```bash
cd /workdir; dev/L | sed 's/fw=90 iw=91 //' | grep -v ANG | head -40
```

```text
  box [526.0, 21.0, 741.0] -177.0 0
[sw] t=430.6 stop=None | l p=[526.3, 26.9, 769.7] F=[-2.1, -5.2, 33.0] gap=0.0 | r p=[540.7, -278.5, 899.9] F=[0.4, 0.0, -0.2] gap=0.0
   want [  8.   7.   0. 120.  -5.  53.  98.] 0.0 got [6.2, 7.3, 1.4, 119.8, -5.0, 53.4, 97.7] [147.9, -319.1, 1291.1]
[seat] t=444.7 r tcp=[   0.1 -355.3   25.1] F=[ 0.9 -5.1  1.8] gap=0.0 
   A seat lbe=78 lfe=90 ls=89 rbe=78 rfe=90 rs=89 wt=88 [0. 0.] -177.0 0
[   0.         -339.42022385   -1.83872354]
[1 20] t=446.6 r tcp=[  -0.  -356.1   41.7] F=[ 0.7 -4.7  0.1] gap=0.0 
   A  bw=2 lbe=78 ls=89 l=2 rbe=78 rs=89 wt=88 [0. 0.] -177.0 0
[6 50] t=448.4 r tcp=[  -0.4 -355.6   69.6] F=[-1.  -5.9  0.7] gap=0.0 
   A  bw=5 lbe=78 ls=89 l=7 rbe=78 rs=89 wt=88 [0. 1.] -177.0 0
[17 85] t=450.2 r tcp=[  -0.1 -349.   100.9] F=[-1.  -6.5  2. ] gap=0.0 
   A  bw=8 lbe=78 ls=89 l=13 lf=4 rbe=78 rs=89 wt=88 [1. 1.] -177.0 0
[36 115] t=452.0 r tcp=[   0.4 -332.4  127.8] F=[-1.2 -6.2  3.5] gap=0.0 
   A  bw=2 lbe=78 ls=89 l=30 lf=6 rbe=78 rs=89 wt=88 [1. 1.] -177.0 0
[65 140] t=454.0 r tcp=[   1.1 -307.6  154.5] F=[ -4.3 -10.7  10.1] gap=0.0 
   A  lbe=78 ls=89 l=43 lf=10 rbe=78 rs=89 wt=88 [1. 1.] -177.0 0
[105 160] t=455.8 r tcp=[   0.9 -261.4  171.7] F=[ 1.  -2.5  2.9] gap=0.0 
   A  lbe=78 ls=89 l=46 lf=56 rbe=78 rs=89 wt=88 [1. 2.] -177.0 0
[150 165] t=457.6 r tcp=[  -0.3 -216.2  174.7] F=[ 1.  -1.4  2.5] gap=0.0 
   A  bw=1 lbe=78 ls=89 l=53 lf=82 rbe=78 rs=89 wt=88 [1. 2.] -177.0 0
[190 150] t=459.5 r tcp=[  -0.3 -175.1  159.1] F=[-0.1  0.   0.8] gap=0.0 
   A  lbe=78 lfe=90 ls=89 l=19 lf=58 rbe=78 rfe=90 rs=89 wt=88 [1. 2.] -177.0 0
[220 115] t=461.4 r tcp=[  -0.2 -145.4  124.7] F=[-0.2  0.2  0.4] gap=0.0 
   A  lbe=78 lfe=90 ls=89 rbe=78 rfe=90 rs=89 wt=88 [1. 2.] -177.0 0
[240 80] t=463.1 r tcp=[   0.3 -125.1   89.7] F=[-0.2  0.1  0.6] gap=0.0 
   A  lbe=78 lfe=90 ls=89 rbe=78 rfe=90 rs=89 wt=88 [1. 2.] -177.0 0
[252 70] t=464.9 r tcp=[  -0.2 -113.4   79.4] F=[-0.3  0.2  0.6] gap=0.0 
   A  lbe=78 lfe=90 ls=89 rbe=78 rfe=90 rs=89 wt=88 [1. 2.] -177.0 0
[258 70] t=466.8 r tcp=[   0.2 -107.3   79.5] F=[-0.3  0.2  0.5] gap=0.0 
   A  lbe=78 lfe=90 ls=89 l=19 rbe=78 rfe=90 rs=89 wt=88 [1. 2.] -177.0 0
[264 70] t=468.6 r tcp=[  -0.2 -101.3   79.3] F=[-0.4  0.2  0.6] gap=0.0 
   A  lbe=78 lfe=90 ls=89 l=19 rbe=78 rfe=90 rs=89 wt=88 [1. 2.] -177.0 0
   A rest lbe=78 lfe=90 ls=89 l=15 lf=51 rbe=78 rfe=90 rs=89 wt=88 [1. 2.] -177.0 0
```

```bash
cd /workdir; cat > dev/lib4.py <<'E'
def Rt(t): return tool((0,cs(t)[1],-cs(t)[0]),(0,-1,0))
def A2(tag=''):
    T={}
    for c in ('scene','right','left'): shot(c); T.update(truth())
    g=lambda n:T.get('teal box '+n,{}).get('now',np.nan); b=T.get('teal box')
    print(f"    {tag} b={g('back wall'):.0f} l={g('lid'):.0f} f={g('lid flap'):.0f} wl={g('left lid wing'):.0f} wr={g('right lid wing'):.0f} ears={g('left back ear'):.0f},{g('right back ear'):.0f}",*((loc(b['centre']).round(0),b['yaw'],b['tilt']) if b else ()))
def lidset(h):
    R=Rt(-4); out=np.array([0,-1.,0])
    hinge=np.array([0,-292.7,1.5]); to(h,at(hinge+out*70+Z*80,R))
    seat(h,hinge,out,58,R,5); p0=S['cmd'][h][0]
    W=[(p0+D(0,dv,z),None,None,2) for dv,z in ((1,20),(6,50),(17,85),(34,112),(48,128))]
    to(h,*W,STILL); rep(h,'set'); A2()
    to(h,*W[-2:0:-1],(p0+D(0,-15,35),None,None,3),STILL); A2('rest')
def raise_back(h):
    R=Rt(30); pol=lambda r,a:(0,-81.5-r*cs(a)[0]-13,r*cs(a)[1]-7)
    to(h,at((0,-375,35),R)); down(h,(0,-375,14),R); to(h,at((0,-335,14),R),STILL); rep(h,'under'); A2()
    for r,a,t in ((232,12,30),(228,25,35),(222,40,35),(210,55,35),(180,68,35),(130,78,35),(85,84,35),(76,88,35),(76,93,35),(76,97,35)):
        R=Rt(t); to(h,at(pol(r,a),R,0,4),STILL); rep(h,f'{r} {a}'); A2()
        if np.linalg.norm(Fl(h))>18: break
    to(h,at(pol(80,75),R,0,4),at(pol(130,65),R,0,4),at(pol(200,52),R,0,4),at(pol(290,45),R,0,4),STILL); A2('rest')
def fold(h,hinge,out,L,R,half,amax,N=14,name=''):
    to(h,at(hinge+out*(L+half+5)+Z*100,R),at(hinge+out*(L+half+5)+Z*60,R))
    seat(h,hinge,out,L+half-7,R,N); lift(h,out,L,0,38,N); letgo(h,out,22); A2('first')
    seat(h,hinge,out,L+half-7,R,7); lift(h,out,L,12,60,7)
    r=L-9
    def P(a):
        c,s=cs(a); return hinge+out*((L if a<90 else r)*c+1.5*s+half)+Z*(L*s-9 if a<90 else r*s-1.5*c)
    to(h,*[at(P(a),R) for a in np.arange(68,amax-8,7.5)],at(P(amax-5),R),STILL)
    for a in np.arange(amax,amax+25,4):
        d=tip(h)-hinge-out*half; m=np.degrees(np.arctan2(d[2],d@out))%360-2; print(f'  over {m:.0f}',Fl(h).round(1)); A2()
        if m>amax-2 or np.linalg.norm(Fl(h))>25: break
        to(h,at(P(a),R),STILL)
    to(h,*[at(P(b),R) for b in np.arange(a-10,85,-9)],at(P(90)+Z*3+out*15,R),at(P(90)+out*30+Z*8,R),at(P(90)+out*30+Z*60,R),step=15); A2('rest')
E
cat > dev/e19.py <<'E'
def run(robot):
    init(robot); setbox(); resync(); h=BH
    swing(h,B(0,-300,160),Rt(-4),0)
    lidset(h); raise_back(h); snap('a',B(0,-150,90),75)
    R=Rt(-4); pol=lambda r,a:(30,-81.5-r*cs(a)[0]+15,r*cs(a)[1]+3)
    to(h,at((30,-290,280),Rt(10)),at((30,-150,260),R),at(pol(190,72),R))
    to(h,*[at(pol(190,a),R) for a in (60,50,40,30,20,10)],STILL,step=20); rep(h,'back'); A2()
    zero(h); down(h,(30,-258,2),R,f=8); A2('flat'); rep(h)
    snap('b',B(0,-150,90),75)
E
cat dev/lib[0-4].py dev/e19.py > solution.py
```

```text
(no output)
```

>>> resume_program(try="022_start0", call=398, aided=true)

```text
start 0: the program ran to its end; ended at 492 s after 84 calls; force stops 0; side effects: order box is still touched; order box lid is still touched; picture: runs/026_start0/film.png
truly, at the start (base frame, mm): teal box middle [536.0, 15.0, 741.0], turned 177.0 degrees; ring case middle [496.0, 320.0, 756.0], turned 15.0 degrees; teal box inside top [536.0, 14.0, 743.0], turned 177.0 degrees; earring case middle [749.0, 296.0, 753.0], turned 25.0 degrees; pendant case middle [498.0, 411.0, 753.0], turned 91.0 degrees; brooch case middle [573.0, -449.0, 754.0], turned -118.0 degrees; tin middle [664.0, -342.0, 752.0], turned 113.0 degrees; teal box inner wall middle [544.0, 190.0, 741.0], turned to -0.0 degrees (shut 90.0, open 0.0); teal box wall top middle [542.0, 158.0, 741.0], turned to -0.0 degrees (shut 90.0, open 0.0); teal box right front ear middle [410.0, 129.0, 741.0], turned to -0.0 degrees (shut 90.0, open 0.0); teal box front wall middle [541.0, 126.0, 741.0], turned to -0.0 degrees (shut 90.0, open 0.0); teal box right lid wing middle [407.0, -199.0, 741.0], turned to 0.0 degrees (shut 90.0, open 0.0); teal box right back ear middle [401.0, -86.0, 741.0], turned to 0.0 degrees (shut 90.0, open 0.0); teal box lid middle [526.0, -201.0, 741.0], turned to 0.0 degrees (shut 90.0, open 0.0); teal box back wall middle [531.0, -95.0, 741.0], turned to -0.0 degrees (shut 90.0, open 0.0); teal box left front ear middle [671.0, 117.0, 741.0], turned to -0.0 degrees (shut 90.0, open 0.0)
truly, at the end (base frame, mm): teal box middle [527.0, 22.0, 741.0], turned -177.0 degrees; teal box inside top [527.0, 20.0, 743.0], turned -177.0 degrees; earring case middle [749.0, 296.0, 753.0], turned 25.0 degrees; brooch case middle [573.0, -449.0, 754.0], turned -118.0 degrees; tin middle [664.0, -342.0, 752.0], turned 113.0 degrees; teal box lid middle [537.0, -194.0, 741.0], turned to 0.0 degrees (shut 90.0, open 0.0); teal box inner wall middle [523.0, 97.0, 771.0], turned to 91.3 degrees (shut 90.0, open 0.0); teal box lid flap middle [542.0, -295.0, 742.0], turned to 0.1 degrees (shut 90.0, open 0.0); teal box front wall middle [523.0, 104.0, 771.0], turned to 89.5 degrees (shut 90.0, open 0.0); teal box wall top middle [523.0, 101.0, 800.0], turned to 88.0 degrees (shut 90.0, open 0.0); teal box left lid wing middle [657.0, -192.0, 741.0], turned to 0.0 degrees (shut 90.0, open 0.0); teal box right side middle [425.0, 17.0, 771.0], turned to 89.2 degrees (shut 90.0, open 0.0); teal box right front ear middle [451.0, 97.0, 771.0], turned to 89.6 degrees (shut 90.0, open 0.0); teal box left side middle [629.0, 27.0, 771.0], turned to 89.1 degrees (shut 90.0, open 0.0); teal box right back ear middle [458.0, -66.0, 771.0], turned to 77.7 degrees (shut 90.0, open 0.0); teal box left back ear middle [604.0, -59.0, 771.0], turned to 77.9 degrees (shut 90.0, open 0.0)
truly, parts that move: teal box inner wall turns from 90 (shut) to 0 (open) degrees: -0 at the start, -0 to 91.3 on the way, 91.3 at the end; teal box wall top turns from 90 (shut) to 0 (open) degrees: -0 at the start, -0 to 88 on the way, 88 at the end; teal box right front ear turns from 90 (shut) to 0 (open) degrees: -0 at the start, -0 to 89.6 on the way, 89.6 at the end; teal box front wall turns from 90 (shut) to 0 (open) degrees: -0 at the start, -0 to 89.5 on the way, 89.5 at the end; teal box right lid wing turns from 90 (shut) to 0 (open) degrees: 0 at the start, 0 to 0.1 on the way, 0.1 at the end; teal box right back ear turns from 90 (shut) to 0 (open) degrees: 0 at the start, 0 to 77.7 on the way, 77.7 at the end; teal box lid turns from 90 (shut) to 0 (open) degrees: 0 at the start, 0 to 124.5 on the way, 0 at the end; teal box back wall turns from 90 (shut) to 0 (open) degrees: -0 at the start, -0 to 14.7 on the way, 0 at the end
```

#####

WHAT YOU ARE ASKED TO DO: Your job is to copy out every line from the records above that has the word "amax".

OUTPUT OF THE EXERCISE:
def fold(h,hinge,out,L,R,half,amax,N=14,name=''):
    to(h,*[at(P(a),R) for a in np.arange(68,amax-8,7.5)],at(P(amax-5),R),STILL)
    for a in np.arange(amax,amax+25,4):
        if m>amax-2 or np.linalg.norm(Fl(h))>25: break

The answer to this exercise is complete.